An SAP function can contain many table parameters, which are like export parameters with multiple rows. Every table parameter belongs to a named table structure. An SAP function can contain table parameters from multiple, independent table structures, without a common key to relate them. You can simultaneously select table parameters from more than one of these independent table structures.

When a query selects table parameters from more than one table structure, the table structure containing the greatest number of rows is designated as the primary table structure. Values from other table structures are iterated over in lock-step with the primary table structure. When a table structure has no further rows but the primary table structure contains more rows, null values are output.

For example, table structure A contains table parameters A1 and A2 with three rows, and table structure B contains table parameters B1 with one row:

SELECT "A A1", "A A2", "B B1"

This statement generates the following results:

"A A1" "A A2" "B B1"
------ ------ ------
row1-1 row1-2 row1-1
row2-1 row2-2 <NULL>
row3-1 row3-2 <NULL>

The behavior is different when table structures and single-row collections (import and export parameters) are combined. These collections always return a single row, so they are repeated over the number of rows returned by the primary table structure. For example, you can have a statement with export parameters E E1 and E E2 and a table structure T containing table parameter T1 with three rows:

SELECT "Export E E1", "Export E E2", "T T1" 

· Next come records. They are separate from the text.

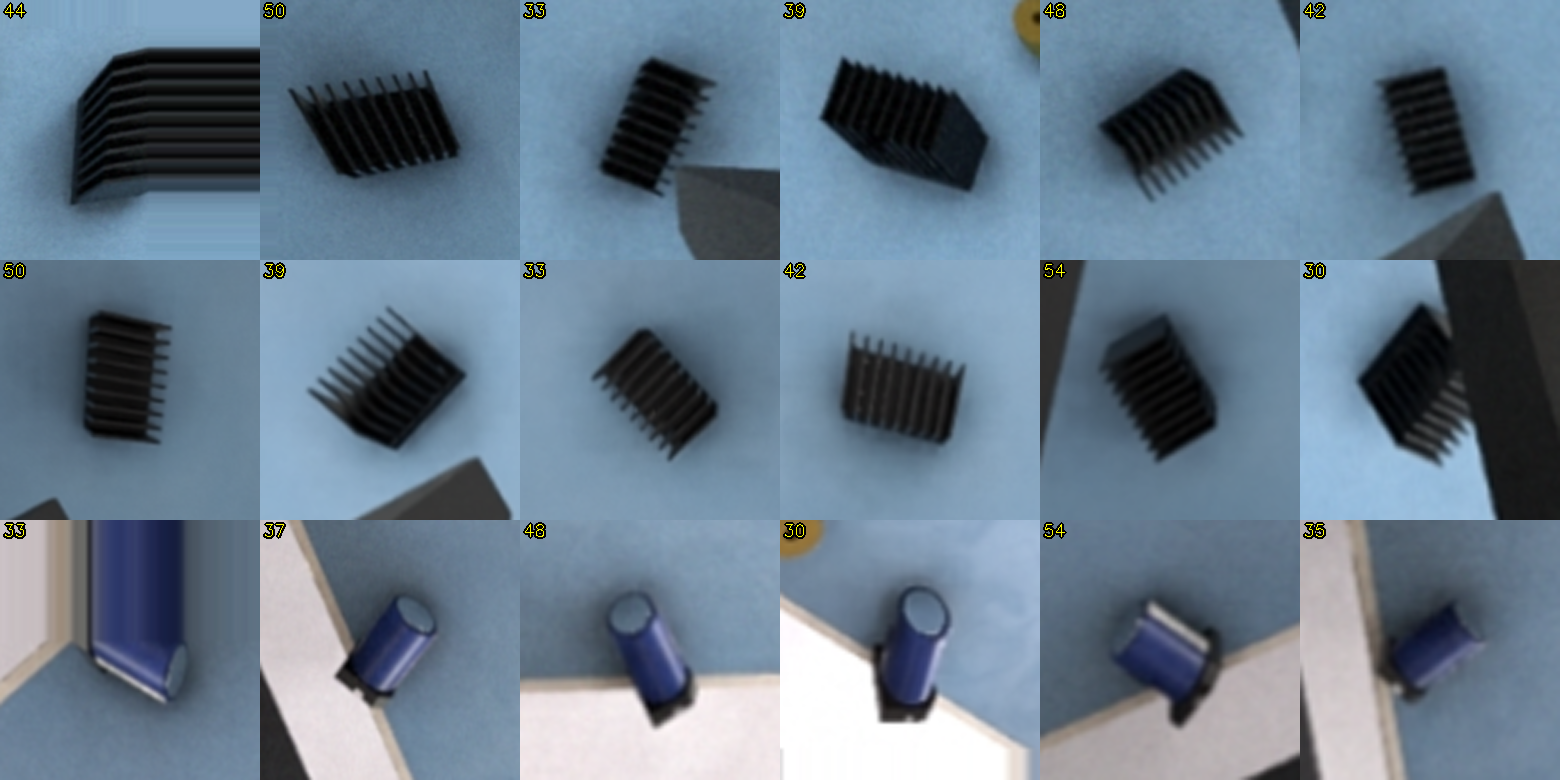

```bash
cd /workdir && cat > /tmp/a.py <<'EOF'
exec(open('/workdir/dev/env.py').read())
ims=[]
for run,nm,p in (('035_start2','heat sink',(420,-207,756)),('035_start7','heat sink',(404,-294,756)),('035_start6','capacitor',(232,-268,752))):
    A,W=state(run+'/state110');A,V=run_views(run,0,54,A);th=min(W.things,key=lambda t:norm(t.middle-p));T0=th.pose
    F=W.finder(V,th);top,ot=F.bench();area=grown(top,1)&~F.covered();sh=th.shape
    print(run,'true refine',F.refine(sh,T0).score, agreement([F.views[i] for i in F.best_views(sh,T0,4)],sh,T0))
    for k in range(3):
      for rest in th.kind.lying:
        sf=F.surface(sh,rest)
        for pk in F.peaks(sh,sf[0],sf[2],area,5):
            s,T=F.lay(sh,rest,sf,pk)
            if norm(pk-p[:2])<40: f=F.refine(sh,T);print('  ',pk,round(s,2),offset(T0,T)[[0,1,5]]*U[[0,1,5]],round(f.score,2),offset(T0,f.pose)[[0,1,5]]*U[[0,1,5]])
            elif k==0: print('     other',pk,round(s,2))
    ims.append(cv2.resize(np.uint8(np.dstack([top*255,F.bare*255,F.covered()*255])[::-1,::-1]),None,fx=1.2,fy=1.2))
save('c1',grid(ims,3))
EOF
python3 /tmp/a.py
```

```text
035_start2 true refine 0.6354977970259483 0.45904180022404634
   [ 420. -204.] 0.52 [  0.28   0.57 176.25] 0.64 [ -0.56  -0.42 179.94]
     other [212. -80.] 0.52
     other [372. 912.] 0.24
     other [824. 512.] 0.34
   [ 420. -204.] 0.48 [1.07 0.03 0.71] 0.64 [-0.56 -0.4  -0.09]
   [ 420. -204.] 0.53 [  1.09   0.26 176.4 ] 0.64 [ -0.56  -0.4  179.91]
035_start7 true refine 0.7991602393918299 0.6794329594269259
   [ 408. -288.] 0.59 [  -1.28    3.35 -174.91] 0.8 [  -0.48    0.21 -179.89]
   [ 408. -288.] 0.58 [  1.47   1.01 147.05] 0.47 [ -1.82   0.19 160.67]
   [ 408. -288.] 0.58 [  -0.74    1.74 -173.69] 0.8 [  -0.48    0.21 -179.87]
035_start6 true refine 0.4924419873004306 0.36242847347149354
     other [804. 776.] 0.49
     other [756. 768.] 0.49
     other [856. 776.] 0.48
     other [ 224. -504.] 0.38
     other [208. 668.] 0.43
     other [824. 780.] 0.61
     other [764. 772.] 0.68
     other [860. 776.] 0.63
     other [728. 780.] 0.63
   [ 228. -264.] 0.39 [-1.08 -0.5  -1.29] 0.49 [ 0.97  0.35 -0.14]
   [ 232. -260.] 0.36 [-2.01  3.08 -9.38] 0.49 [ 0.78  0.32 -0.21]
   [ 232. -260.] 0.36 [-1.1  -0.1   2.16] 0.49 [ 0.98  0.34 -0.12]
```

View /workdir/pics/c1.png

This query returns the following results:

"Export E E1" "Export E E2" "T T1"
------------- ------------- ------
val-e1        val-e2        row1
val-e1        val-e2        row2
val-e1        val-e2        row3

Joins and SAP Functions

This sectiondescribes how to join SAP functions with each other and with other resources. You can use a semijoin to combine the output of an SAP function with another SAP function or any TDV resource. Semijoin uses the results of one query as inputs to another query. As described Multiple Parameter Sets, every unique input set provided to the SAP function resource causes a function call that adds one or more rows to the result. It may be desirable to control the ordering of the function invocation, and thus the rows in the result, by adding NESTEDLOOP as a query hint; for example, {OPTION SEMIJOIN, NESTEDLOOP}.

If SAP function invocation fails, export parameter values are typically available to diagnose the problem. But from the perspective of the TDV join, the right-side resource still has rows to return, and so NULL values may be injected into the result despite the failure of the function.

With a relational data source, an extra condition would be added to the JOIN expression, so that rows containing an error message would be omitted. Because all filters are pushed to SAP, and SAP only allows filtering function by function, and only via specific table and import parameters, you may need to have TDV take over filtering the results to omit error rows. One way to do this is by writing a SQL script to contain the query against the SAP function, and then a view with which to filter out the NULL rows.

A good idea is to test the SAP function in SAP GUI to understand how it operates, and then test it in isolation in a simple TDV view.